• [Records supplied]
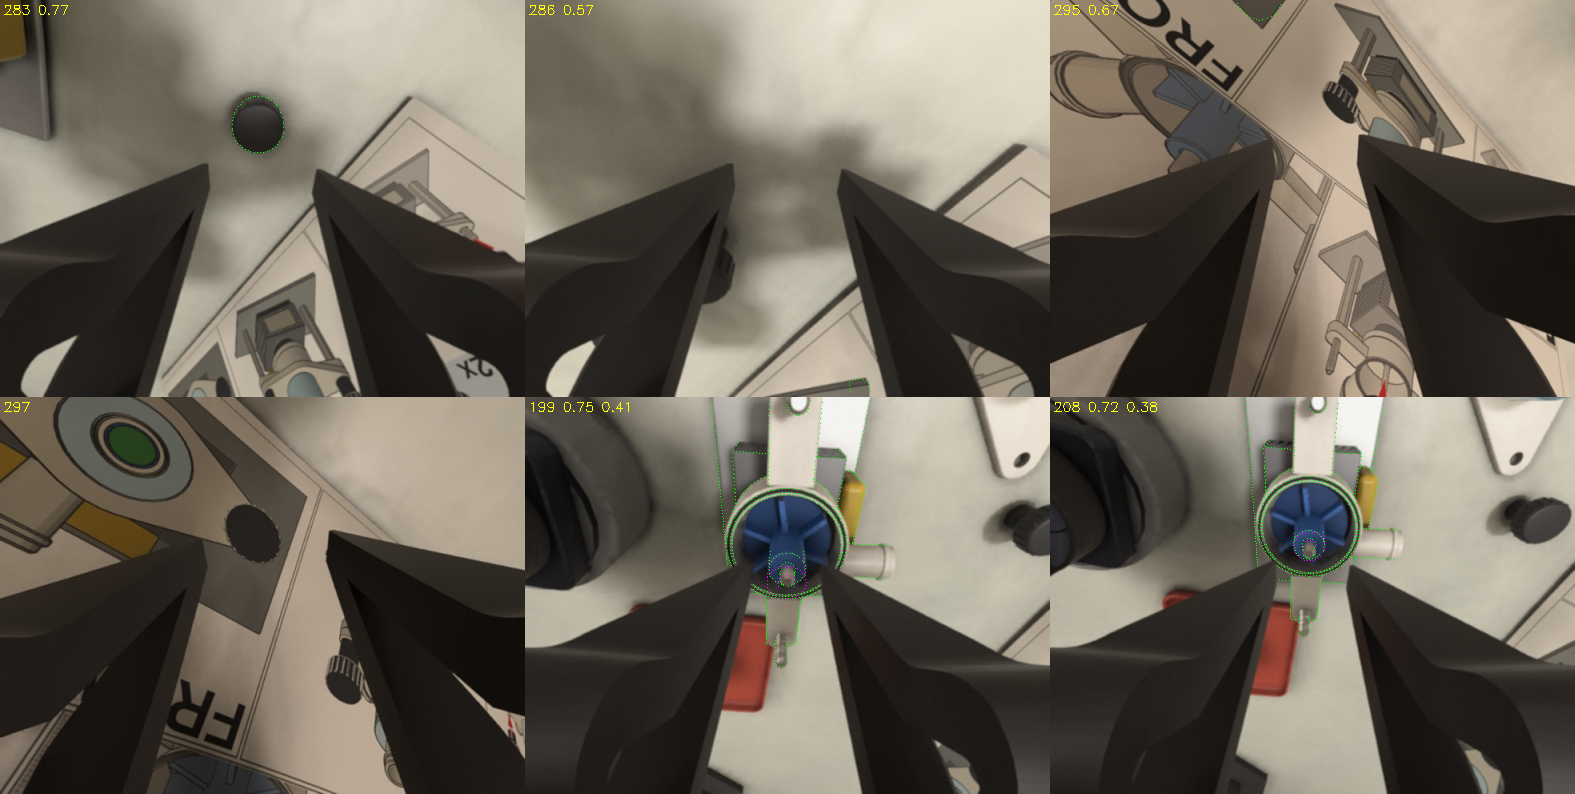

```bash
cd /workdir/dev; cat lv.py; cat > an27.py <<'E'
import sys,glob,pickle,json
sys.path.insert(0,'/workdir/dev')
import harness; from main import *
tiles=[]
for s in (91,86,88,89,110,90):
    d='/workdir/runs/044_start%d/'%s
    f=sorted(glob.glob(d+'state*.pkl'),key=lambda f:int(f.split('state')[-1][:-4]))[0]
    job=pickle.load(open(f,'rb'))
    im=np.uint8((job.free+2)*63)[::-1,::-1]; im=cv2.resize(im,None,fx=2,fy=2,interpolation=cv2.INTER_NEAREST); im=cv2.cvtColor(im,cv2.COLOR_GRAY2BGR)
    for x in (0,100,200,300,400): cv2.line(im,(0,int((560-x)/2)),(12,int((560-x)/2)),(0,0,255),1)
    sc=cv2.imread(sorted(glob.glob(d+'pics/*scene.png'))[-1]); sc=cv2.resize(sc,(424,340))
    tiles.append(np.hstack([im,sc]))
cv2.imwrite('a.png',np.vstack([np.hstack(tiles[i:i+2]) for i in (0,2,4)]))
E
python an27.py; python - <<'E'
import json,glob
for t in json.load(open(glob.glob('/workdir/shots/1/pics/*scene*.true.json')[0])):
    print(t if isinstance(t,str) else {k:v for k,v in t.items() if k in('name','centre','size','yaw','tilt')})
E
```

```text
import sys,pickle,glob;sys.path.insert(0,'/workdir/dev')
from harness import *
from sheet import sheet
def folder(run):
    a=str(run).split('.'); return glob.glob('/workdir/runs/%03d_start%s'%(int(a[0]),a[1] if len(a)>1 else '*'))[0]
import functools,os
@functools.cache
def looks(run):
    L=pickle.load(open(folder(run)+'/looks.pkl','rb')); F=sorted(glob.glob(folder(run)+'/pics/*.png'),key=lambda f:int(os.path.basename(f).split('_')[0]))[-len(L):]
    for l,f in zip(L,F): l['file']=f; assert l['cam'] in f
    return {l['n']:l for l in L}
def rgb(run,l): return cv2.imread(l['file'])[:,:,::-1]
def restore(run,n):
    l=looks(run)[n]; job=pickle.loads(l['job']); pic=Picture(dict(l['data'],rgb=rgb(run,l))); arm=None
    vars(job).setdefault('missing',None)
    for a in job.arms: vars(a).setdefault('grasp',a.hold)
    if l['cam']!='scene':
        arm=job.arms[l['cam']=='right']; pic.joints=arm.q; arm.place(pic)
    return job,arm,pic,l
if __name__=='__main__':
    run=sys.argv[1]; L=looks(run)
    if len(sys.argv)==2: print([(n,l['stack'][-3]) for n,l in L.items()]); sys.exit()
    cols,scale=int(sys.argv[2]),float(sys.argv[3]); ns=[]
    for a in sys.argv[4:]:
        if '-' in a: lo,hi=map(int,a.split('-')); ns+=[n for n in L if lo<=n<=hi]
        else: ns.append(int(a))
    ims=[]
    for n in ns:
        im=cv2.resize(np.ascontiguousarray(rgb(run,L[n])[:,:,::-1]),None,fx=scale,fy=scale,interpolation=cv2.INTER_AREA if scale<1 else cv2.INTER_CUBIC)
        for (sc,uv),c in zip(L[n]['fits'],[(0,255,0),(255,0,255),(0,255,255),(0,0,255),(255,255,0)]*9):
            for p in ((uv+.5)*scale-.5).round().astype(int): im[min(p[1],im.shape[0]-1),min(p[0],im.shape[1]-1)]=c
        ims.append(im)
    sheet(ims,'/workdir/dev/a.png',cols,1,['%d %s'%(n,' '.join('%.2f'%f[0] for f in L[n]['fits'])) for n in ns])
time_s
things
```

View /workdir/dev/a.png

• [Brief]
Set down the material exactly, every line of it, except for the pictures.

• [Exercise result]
```bash
cd /workdir/dev; cat lv.py; cat > an27.py <<'E'
import sys,glob,pickle,json
sys.path.insert(0,'/workdir/dev')
import harness; from main import *
tiles=[]
for s in (91,86,88,89,110,90):
    d='/workdir/runs/044_start%d/'%s
    f=sorted(glob.glob(d+'state*.pkl'),key=lambda f:int(f.split('state')[-1][:-4]))[0]
    job=pickle.load(open(f,'rb'))
    im=np.uint8((job.free+2)*63)[::-1,::-1]; im=cv2.resize(im,None,fx=2,fy=2,interpolation=cv2.INTER_NEAREST); im=cv2.cvtColor(im,cv2.COLOR_GRAY2BGR)
    for x in (0,100,200,300,400): cv2.line(im,(0,int((560-x)/2)),(12,int((560-x)/2)),(0,0,255),1)
    sc=cv2.imread(sorted(glob.glob(d+'pics/*scene.png'))[-1]); sc=cv2.resize(sc,(424,340))
    tiles.append(np.hstack([im,sc]))
cv2.imwrite('a.png',np.vstack([np.hstack(tiles[i:i+2]) for i in (0,2,4)]))
E
python an27.py; python - <<'E'
import json,glob
for t in json.load(open(glob.glob('/workdir/shots/1/pics/*scene*.true.json')[0])):
    print(t if isinstance(t,str) else {k:v for k,v in t.items() if k in('name','centre','size','yaw','tilt')})
E
```

```text
import sys,pickle,glob;sys.path.insert(0,'/workdir/dev')
from harness import *
from sheet import sheet
def folder(run):
    a=str(run).split('.'); return glob.glob('/workdir/runs/%03d_start%s'%(int(a[0]),a[1] if len(a)>1 else '*'))[0]
import functools,os
@functools.cache
def looks(run):
    L=pickle.load(open(folder(run)+'/looks.pkl','rb')); F=sorted(glob.glob(folder(run)+'/pics/*.png'),key=lambda f:int(os.path.basename(f).split('_')[0]))[-len(L):]
    for l,f in zip(L,F): l['file']=f; assert l['cam'] in f
    return {l['n']:l for l in L}
def rgb(run,l): return cv2.imread(l['file'])[:,:,::-1]
def restore(run,n):
    l=looks(run)[n]; job=pickle.loads(l['job']); pic=Picture(dict(l['data'],rgb=rgb(run,l))); arm=None
    vars(job).setdefault('missing',None)
    for a in job.arms: vars(a).setdefault('grasp',a.hold)
    if l['cam']!='scene':
        arm=job.arms[l['cam']=='right']; pic.joints=arm.q; arm.place(pic)
    return job,arm,pic,l
if __name__=='__main__':
    run=sys.argv[1]; L=looks(run)
    if len(sys.argv)==2: print([(n,l['stack'][-3]) for n,l in L.items()]); sys.exit()
    cols,scale=int(sys.argv[2]),float(sys.argv[3]); ns=[]
    for a in sys.argv[4:]:
        if '-' in a: lo,hi=map(int,a.split('-')); ns+=[n for n in L if lo<=n<=hi]
        else: ns.append(int(a))
    ims=[]
    for n in ns:
        im=cv2.resize(np.ascontiguousarray(rgb(run,L[n])[:,:,::-1]),None,fx=scale,fy=scale,interpolation=cv2.INTER_AREA if scale<1 else cv2.INTER_CUBIC)
        for (sc,uv),c in zip(L[n]['fits'],[(0,255,0),(255,0,255),(0,255,255),(0,0,255),(255,255,0)]*9):
            for p in ((uv+.5)*scale-.5).round().astype(int): im[min(p[1],im.shape[0]-1),min(p[0],im.shape[1]-1)]=c
        ims.append(im)
    sheet(ims,'/workdir/dev/a.png',cols,1,['%d %s'%(n,' '.join('%.2f'%f[0] for f in L[n]['fits'])) for n in ns])
time_s
things
```

View /workdir/dev/a.png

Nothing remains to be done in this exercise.